The Carnegie Museum of Art hosts an International art exhibit every 3 years, thus bringing to our citizenry a taste of the latest trends and names in the International Art world. It makes the viewer reflect on just exactly what Art is, and what it does to enhance our lives. One form of art not generally understood is the site specific "installation" art. Installation art is huge, and designed for and built on site, and disappears at the end of the show. Usually the viewer is invited to enter into the art, to react with it. It becomes an experience of all the senses, and an experience in time. The more we bring to it, the more we take away with us. I have found that the experience changes with the group that accompanies me: by myself I explore, react, consider, like a remote camera. With an intellectual companion, we examine and discuss, and pry into the motives of the artist. When I go with my playful, experimental friends, the installations become a happy experience, a foil for our whimsey, unquestioned, accepted as they are. Accompanied by someone who is afraid of this "new-fangled" stuff, the experience is strained, unpleasant, and I apologize and wish to be gone.
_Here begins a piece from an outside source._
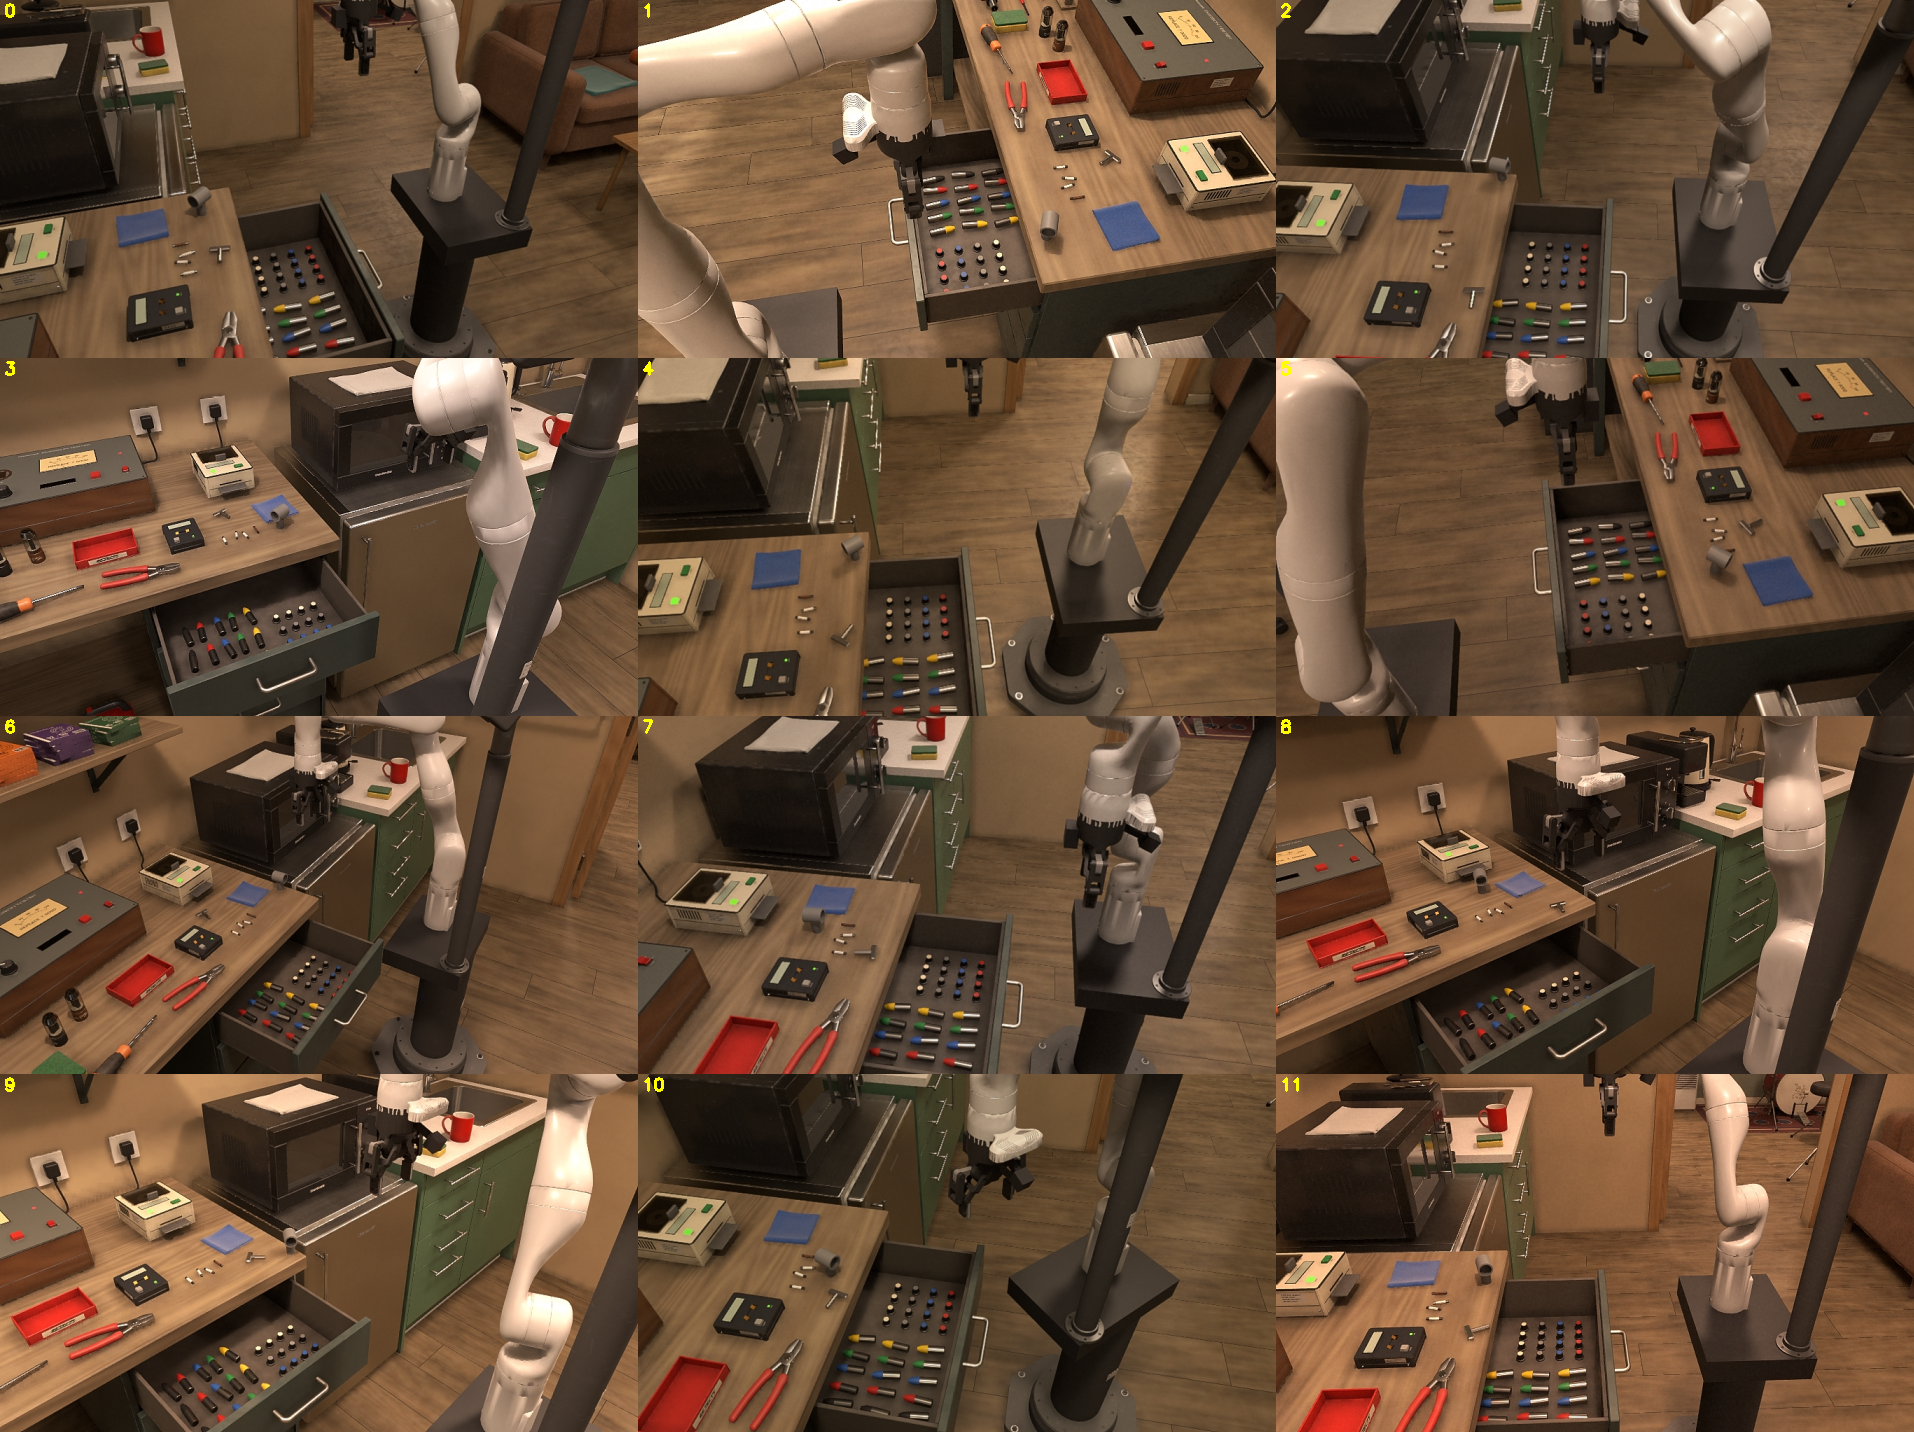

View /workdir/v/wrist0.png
The International 1999-2000 has several installations in it; and some of them are excellent.
My first trip to this show was the members preview: more officials and dignitaries there than general public, and many of them with cameras. The guards were less rigid in their insistance we not take pictures, or I would have no visuals for this page!
Upon entering the museum from the parking lot, one encounters an installation of 17 walk-in boxes built up the stairwell and across the entry lobby. (by Suchan Kinoshita, no title) They look like a series of out-houses! Rather, they are in-houses; for in each we are called upon to contemplate a different vista, both real and unreal. For the real, the box acts as a frame, directing us to "look this way" at something we might otherwise just pass by, unaware. |
We look out on a beautiful reflecting pool built for the show by Olafur Eliasson, of water and steam. The steam jets change direction with the air currents, the ripples on the water surface add a texture. Later in the winter it will include snow and ice as elements.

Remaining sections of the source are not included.